Thursday, April 11, 2013

Authenticity: just be you

By Janine Castro, PhD

I’ve been teaching a number of public speaking workshops for scientists lately and have stumbled across an interesting dilemma.  As an instructor, I make a diligent effort to model the behavior that I am trying to teach, because, after all, public speaking is a performance art. My goal, however, is not for students to emulate my style, but to create a style all their own. Demonstrating the “right” way to present invariably leads to the “wrong” way to present. I have come to the conclusion that there really is no correct presentation style, but there is your correct style.

A number of years ago, I was working with a colleague in eastern Oregon, and he insisted on wearing a cowboy hat and boots to public meetings with local landowners. He felt that by looking the part that he would gain credibility and trust with the locals. It backfired because he wasn’t being authentic – and he never gained their trust.

Authenticity is being “true to one's own personality, spirit, or character” (merriam-webster.com). When someone is authentic, we trust what they say to be true. When we sense that someone is withholding information, or that they are trying to mislead us in some way, alarms go off in our head and we become suspicious.

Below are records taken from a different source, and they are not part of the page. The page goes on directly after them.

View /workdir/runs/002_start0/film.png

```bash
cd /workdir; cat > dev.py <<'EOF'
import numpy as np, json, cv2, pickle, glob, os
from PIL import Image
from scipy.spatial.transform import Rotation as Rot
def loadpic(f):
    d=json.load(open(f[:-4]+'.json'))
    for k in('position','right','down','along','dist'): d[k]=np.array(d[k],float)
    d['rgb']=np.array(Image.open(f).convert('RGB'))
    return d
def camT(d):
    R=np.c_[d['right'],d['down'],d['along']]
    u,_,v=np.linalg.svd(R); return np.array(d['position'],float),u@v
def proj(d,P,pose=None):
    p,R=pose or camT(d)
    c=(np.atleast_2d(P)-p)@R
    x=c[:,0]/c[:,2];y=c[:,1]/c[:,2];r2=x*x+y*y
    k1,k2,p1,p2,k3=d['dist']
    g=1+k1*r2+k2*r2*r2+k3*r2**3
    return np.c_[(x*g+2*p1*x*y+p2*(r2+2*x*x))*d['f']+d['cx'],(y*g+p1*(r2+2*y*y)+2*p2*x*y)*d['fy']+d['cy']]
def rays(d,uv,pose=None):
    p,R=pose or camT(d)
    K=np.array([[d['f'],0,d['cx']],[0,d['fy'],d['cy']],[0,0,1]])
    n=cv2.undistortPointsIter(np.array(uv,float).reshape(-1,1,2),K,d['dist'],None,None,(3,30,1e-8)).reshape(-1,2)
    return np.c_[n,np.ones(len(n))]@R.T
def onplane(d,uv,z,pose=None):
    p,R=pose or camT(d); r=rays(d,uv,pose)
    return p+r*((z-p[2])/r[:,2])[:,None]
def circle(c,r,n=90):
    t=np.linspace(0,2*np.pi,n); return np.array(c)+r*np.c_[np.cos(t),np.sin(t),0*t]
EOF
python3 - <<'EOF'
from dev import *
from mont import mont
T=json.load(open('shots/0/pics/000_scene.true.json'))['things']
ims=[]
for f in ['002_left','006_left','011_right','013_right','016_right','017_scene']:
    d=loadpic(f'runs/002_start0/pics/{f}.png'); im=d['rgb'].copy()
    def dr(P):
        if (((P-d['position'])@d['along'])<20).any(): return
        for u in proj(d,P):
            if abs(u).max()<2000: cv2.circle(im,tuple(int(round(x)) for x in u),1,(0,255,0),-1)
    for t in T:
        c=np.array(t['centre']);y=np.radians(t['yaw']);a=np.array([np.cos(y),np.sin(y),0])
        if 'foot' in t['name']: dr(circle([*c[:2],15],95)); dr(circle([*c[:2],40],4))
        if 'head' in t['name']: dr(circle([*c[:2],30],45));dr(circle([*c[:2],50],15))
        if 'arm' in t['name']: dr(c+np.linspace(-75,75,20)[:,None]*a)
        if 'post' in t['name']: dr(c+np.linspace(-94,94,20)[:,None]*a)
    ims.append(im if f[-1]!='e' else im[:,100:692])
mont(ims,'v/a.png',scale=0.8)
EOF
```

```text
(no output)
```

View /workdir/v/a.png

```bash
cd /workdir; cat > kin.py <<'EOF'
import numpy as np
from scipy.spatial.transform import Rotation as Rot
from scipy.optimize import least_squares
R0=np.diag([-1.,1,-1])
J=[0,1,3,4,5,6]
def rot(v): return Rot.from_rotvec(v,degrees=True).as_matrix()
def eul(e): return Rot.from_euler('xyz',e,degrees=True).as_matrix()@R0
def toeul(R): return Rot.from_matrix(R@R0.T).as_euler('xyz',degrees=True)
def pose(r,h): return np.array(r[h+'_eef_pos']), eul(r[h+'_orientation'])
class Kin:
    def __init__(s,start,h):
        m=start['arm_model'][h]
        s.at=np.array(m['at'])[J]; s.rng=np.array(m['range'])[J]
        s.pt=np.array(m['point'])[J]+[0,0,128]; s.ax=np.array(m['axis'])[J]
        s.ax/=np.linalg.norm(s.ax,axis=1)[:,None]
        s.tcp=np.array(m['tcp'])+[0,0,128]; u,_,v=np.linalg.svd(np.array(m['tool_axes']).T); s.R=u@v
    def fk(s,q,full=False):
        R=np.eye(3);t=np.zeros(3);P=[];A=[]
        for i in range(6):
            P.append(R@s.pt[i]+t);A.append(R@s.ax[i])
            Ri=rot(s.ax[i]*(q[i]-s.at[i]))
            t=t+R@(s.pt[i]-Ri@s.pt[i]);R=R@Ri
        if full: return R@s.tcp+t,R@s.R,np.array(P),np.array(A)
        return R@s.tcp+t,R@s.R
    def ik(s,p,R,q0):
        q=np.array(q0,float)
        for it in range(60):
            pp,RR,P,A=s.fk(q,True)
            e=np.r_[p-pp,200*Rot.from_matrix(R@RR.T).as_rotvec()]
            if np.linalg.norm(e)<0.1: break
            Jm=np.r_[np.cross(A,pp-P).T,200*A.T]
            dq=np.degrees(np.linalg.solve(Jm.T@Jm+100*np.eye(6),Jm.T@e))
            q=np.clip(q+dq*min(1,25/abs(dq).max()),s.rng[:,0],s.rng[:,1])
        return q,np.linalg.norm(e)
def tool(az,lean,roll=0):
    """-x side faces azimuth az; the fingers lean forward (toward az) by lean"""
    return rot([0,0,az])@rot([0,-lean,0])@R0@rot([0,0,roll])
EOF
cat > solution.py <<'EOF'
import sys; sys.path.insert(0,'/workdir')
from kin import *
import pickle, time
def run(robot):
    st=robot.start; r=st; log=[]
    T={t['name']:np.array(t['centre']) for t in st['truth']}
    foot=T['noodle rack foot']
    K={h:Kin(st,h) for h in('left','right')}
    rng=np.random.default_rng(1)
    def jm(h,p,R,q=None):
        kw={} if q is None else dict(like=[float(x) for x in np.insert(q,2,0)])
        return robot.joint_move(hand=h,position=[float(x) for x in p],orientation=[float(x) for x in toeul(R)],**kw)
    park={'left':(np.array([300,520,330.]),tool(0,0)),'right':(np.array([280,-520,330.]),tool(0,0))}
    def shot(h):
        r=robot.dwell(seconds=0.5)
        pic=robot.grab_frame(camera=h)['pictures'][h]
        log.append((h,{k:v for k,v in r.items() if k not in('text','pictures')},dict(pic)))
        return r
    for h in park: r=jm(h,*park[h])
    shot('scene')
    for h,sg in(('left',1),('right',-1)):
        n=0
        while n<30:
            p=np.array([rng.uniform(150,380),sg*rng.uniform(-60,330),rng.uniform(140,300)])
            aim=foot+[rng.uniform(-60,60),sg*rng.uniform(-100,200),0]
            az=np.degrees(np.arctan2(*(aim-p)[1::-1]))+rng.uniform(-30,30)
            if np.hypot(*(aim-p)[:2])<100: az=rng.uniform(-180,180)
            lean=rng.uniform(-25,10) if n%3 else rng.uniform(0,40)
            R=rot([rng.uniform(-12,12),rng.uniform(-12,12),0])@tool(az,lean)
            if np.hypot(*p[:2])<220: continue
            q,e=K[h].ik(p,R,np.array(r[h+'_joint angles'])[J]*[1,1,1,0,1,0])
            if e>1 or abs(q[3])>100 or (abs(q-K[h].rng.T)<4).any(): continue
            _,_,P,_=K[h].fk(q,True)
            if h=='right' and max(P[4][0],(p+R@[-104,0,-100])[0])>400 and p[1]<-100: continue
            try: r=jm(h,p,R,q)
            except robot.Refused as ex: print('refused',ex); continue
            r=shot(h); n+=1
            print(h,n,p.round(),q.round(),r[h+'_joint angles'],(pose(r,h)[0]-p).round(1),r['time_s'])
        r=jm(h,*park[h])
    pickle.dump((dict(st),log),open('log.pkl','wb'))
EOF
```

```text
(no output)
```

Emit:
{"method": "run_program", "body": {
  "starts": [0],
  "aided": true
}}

If you want an audience to believe what you are saying, be receptive to your ideas, trust your data, and accept your conclusions, then you must be wholly authentic. If you are using borrowed slides, mimicking a mannerism, or imitating a style of dress, then you are not being you and the audience will instinctively know. Because you are putting on a show, you will probably feel uncomfortable, and the audience will be uncomfortable as well. So the next time you are watching a really good speaker, or are sitting through a training course, keep asking yourself “that looks like a great idea, but will it work for me?” Try it on – how does it feel? As you experiment with new presentation styles and ideas, you will know which ones work for you because they will simply feel right – like your favorite pair of jeans.